Detecting Exoplanets

Astronomers use several methods to hunt for exoplanets.

Radial Velocity Method

Most exoplanets were discovered using this method. Astronomers look for the effect of the planet's gravity on its parent star. In other words, the planet's gravity pulls on the star and makes it 'wobble'. The star circles around the common centre of mass of the whole star-planet system.

If we look along the plane of the planet's orbit we see the wobble as the star moving towards and away from us. If we are looking down on the system from above then we see the wobble as an astrometric shift. This means the star does a small circle in the sky, compared to other nearby stars which stay fixed in position.

Astronomers find it much easier to spot the star moving towards and away from us. We can detect this as a change in the wavelength of the light which reaches us. As the star moves towards us, the light bunches up and is shifted to the blue end of the spectrum. As the star moves away from us, the light stretches out and is shifted to the red end of the spectrum. Current technology lets us detect changes of just 1 metre per second. This is the same speed as a fast walking pace!

The more massive the planet, the stronger its gravity. So the effect is more noticeable for massive planets like Jupiter. Jupiter causes the Sun to wobble by up to 12.5 metres per second. So it is no surprise that astronomers have found lots of Jupiter-like planets. Gravity also gets weaker with distance. So the closer a planet is to its star, the bigger effect its gravity will have. This is why many of the first exoplanets discovered were so-called 'hot Jupiters'.

Transit Method

Animation showing the light dip
as a planet transits its parent star
Credit: NJIT

A transit occurs when a planet passes in front of a star. As it does so, it blocks some starlight. Astronomers look for regular dips in the brightness of a star as a large planet passes in front of it. The Liverpool Telescope can hunt for exoplanets using this method.

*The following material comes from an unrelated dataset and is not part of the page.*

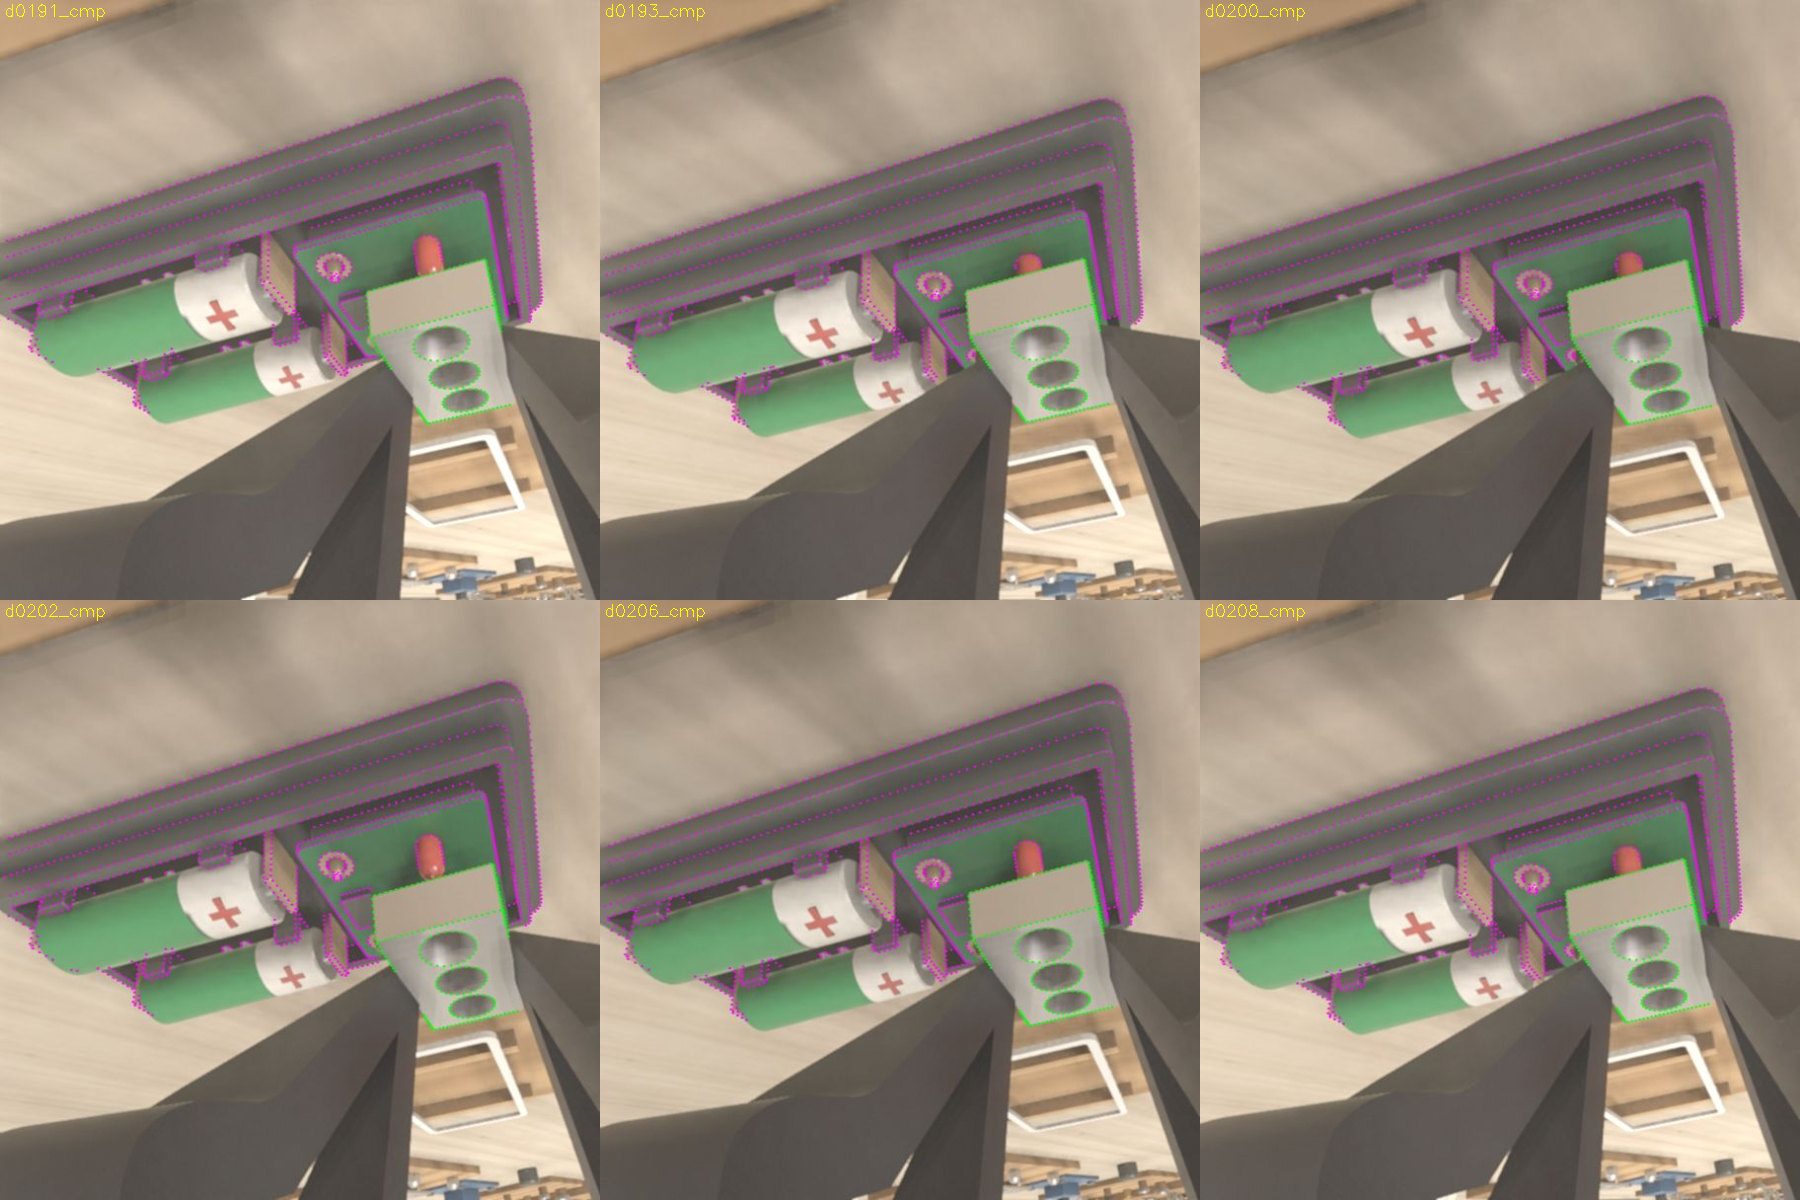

If the planet is giant and close to the star, this dip in brightness can be as large as 2% of the total brightness of the star. It will also occur every few days. This means it is easier to find planets with short orbital periods using this method. Trying to find a planet which takes tens or hundreds of years to orbit its star would take a long time!

We also need to be looking at the star-planet system in the right orientation to spot it. If we look from above the orbit of the planet, the planet will never pass between us and the star. We know that there are millions of stars in our galaxy. It is thought that around 1% of stars might have a transiting planet, although it is difficult to catch one in the act.

Direct Imaging Method

Image of planet around GQ Lupi
Credit: ESO

This method tries to get an actual image of the planet. It relies on the parent star, lighting up the planet so that we can see it. This is more difficult than it may seem.

The star will be thousands of times brighter than the planet. This means the planet is lost in the glare from the star. Imagine trying to spot a candle, while someone is shining a really bright spotlight at you. Also, the vast distances involved mean that telescopes find it hard to resolve (or separate) the star and planet. This is especially difficult if the planet is close to its star.

Astronomers have created instruments which reduce the contrast between the planet and star. They use a physical mask called a "coronagraph", to block out light from the star. They also try to reduce the effects of atmospheric turbulence by using space telescopes.